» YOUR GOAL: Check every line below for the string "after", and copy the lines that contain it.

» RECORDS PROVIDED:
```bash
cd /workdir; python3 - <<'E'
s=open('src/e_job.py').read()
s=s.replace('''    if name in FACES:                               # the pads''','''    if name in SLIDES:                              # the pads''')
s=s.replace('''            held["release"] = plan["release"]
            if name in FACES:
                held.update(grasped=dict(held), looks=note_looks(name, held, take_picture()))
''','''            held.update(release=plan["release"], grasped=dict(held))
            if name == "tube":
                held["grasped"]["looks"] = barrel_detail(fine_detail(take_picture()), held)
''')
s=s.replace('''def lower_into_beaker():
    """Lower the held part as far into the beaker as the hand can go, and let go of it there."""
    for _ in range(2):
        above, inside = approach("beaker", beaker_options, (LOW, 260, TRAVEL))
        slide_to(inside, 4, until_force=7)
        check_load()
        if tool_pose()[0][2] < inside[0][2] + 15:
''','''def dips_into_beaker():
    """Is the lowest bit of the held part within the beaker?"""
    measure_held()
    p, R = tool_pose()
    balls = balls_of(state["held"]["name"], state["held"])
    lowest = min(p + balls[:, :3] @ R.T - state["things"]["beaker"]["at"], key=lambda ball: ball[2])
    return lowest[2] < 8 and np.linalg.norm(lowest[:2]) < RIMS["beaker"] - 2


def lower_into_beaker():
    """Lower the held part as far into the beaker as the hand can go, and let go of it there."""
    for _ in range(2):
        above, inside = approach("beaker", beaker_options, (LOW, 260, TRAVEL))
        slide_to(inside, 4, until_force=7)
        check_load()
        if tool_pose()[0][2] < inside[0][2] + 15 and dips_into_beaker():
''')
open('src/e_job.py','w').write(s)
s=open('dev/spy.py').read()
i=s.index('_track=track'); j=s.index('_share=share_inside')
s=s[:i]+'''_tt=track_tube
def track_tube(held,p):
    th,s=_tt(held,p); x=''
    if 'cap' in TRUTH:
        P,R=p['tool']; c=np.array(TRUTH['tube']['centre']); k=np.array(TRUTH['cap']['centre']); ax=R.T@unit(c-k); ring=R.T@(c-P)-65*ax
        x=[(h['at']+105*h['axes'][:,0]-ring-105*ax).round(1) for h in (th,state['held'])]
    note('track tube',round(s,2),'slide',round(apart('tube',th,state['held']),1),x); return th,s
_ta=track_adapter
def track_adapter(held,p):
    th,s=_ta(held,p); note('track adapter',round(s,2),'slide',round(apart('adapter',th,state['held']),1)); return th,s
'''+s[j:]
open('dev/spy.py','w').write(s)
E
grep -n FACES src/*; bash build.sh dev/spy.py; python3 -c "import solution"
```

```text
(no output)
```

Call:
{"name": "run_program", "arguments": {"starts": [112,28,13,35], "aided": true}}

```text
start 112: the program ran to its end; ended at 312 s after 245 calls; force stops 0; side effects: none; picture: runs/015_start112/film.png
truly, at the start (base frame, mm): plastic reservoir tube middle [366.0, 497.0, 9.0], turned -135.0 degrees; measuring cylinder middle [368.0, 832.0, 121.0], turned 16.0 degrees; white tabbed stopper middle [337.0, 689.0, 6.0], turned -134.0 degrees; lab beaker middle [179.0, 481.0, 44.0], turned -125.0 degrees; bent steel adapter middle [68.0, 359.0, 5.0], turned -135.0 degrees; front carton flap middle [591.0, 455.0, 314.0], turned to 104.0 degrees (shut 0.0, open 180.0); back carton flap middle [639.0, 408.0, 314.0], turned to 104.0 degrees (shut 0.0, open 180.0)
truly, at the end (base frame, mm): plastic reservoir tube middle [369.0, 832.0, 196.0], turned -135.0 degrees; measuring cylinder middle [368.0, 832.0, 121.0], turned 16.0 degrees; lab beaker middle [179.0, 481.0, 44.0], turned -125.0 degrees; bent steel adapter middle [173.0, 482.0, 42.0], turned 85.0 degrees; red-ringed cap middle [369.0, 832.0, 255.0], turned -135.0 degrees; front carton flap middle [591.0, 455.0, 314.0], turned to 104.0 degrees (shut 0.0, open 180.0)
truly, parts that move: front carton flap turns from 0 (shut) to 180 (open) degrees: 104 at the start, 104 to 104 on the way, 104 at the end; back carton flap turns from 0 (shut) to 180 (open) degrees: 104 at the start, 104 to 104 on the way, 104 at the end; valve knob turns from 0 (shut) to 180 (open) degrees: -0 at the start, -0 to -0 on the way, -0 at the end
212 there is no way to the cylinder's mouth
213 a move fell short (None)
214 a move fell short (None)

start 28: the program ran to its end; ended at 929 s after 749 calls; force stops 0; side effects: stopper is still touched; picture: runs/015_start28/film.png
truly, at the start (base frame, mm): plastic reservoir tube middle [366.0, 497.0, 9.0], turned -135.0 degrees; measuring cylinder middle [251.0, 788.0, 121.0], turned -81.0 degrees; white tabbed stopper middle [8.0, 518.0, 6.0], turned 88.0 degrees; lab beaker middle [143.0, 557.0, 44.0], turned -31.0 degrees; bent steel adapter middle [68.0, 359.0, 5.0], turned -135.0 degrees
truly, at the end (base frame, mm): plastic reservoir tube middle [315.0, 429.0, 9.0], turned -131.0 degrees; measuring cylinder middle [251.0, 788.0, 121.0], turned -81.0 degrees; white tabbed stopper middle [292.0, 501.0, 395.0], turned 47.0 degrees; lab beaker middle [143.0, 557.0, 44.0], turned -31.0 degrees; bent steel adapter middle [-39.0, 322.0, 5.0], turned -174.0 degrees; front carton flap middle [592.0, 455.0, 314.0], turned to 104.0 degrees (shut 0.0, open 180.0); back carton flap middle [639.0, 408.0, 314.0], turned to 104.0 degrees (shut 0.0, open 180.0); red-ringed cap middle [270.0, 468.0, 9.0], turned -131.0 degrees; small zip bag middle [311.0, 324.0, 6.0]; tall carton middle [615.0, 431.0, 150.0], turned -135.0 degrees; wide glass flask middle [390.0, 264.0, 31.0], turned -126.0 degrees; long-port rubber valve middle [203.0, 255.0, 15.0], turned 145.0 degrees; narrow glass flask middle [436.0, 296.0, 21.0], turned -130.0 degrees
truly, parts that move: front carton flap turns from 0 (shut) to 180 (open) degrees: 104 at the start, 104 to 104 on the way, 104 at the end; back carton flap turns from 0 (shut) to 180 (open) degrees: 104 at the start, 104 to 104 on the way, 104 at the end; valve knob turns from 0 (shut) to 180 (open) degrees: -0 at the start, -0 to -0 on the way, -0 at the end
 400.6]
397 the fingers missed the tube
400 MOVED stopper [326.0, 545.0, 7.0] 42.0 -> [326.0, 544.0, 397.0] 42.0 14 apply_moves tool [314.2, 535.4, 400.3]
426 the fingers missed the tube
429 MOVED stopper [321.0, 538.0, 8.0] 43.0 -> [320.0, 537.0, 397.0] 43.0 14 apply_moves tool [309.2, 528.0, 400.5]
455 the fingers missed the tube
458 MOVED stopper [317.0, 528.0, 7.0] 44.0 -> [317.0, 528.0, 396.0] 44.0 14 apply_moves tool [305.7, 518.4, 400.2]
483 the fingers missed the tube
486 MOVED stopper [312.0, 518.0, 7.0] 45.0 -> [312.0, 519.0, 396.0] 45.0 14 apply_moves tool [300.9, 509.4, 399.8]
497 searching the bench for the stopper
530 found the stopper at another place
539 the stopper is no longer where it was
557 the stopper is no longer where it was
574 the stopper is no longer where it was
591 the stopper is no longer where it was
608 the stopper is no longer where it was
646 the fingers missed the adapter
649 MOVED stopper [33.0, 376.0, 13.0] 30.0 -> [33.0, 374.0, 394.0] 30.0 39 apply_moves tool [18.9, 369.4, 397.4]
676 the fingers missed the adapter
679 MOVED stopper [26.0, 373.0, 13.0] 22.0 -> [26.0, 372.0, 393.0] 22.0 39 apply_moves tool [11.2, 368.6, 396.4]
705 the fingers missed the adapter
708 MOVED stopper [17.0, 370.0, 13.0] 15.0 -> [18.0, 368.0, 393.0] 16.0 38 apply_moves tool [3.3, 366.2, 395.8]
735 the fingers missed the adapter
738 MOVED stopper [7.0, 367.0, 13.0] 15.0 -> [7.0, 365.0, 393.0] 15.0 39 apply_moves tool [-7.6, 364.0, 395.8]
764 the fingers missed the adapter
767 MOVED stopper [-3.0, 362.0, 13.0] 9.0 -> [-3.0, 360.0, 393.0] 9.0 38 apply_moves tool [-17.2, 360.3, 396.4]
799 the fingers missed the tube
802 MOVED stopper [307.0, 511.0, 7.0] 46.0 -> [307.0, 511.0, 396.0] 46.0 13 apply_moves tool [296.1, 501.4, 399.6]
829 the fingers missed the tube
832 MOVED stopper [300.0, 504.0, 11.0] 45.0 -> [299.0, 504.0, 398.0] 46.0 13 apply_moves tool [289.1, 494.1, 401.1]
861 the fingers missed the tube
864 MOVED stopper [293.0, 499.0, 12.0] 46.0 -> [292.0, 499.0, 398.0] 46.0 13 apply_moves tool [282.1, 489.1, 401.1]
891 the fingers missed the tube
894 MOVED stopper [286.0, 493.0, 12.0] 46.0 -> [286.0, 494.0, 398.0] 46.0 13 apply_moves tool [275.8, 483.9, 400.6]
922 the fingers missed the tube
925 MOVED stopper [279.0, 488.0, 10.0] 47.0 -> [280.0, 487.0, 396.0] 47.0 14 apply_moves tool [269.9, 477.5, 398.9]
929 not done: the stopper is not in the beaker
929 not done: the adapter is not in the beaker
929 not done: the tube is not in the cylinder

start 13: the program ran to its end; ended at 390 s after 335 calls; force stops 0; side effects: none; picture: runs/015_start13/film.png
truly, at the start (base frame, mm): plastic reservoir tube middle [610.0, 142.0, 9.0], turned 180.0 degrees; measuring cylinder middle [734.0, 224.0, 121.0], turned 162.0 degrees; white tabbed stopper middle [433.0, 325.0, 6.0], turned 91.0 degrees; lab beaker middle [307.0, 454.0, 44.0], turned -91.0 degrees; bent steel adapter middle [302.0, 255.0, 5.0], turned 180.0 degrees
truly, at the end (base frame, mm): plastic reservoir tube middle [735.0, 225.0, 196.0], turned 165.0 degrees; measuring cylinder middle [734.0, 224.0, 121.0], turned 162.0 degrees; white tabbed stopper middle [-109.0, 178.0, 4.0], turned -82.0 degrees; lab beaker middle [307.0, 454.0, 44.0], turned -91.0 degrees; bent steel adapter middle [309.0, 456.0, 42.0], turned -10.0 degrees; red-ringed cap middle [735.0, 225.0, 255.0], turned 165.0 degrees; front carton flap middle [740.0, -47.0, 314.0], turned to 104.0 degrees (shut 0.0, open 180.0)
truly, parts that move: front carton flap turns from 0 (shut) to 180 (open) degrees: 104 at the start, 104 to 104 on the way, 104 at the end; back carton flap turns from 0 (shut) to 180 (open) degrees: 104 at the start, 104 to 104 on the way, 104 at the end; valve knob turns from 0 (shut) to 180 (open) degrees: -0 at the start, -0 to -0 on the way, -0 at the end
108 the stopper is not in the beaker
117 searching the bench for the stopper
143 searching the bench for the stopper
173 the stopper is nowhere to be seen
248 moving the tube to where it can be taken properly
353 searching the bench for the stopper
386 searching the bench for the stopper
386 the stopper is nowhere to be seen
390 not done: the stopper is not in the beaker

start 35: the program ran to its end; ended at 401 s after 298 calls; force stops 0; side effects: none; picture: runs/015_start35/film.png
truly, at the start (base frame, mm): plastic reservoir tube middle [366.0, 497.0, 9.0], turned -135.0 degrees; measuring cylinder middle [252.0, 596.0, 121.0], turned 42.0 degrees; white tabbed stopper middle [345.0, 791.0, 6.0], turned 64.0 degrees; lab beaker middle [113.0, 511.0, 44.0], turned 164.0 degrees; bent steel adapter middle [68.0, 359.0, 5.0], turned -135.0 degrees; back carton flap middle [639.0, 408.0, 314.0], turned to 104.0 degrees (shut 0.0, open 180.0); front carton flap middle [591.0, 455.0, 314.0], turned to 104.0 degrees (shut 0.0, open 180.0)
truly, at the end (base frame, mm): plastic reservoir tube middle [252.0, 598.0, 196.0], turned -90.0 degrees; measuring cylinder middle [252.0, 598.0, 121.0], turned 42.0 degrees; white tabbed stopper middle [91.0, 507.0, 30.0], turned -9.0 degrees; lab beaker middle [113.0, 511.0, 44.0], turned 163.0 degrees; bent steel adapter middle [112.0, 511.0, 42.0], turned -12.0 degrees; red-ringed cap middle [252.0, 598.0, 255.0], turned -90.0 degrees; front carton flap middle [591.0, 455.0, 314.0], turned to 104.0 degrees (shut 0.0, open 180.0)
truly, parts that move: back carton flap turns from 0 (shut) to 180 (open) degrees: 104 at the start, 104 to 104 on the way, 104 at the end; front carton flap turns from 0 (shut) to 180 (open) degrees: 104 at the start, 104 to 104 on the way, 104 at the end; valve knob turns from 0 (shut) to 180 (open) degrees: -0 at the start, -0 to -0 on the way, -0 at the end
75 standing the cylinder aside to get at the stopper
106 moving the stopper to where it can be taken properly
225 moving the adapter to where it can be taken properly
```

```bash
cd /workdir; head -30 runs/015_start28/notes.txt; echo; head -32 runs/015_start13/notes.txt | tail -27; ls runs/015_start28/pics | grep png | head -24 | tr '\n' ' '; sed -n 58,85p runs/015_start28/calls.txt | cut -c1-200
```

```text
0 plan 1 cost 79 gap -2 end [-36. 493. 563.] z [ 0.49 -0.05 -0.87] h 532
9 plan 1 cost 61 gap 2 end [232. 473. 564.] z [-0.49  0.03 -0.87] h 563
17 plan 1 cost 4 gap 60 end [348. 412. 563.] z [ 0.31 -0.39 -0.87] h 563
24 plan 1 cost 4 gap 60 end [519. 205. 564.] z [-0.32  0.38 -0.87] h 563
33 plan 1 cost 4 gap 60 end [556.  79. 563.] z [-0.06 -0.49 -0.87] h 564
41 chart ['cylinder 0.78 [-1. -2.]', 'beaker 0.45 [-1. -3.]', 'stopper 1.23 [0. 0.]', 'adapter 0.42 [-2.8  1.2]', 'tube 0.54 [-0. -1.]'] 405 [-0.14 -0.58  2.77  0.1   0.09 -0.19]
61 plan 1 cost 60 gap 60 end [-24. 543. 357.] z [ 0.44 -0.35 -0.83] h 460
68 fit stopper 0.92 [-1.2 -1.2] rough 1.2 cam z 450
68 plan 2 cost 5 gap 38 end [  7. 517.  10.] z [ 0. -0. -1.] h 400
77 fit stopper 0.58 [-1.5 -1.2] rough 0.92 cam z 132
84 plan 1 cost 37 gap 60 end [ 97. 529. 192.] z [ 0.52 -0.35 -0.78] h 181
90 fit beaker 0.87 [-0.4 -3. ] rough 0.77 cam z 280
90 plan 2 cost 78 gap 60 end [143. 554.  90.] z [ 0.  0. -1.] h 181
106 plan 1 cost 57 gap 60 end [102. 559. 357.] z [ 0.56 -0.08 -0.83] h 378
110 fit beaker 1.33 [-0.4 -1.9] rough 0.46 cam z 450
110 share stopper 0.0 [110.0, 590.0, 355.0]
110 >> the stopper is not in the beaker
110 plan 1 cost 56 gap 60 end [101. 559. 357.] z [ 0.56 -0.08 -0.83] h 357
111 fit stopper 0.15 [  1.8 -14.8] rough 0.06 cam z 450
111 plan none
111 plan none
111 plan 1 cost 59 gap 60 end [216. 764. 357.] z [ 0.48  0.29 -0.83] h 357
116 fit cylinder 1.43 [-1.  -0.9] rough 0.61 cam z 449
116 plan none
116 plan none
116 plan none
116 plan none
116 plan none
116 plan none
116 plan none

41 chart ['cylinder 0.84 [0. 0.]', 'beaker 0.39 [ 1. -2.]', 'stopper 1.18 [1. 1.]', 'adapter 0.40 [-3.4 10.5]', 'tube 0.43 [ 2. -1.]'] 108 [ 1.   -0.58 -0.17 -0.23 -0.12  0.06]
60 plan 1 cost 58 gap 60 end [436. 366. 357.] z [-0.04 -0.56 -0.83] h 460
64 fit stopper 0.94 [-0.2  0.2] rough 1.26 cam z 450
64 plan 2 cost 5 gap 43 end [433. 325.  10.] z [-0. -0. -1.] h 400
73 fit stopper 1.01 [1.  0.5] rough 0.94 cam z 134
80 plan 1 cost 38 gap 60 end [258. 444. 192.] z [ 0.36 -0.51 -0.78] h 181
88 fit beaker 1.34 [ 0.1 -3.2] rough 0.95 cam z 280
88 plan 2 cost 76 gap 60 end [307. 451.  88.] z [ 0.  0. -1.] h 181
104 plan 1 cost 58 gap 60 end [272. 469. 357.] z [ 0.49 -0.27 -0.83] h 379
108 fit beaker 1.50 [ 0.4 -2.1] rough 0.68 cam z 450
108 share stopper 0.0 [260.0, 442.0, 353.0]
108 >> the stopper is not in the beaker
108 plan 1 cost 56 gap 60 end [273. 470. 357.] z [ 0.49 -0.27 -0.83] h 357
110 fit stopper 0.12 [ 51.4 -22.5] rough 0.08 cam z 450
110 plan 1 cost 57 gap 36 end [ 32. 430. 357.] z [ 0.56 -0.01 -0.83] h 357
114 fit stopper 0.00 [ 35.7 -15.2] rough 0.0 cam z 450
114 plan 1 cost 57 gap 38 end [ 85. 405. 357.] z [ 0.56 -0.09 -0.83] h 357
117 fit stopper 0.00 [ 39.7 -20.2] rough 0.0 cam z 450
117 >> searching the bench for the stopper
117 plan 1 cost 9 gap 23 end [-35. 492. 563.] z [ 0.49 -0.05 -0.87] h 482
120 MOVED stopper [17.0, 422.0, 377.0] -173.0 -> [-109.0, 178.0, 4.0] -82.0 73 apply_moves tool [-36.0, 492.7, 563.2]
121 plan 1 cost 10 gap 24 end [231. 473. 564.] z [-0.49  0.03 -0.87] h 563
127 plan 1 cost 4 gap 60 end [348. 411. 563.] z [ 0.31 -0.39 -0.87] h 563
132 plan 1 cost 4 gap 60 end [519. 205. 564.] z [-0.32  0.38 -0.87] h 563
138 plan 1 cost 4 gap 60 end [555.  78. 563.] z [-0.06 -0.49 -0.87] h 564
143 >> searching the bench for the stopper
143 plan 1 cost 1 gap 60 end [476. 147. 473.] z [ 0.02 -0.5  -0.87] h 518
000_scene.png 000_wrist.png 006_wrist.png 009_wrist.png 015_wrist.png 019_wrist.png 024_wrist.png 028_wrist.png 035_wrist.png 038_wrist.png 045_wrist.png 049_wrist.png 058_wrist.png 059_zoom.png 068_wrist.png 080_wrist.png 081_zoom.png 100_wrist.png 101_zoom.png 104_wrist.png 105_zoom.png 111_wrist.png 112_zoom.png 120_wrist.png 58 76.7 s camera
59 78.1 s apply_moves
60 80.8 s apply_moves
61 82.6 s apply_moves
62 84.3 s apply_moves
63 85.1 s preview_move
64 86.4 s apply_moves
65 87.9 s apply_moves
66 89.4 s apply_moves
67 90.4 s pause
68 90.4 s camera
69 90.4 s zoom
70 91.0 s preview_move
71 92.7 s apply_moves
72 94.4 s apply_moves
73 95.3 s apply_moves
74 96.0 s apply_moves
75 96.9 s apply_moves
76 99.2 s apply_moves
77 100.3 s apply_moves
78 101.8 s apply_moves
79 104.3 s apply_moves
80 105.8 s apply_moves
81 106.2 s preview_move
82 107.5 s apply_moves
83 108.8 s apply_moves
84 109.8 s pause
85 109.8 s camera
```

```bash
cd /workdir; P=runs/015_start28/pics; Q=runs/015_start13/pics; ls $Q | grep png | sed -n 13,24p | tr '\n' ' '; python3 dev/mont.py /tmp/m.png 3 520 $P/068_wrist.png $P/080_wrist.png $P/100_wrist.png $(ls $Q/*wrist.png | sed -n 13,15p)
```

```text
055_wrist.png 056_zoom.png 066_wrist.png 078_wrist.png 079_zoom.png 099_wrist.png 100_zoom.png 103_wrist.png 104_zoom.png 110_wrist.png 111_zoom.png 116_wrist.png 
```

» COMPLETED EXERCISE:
start 112: the program ran to its end; ended at 312 s after 245 calls; force stops 0; side effects: none; picture: runs/015_start112/film.png
start 28: the program ran to its end; ended at 929 s after 749 calls; force stops 0; side effects: stopper is still touched; picture: runs/015_start28/film.png
start 13: the program ran to its end; ended at 390 s after 335 calls; force stops 0; side effects: none; picture: runs/015_start13/film.png
start 35: the program ran to its end; ended at 401 s after 298 calls; force stops 0; side effects: none; picture: runs/015_start35/film.png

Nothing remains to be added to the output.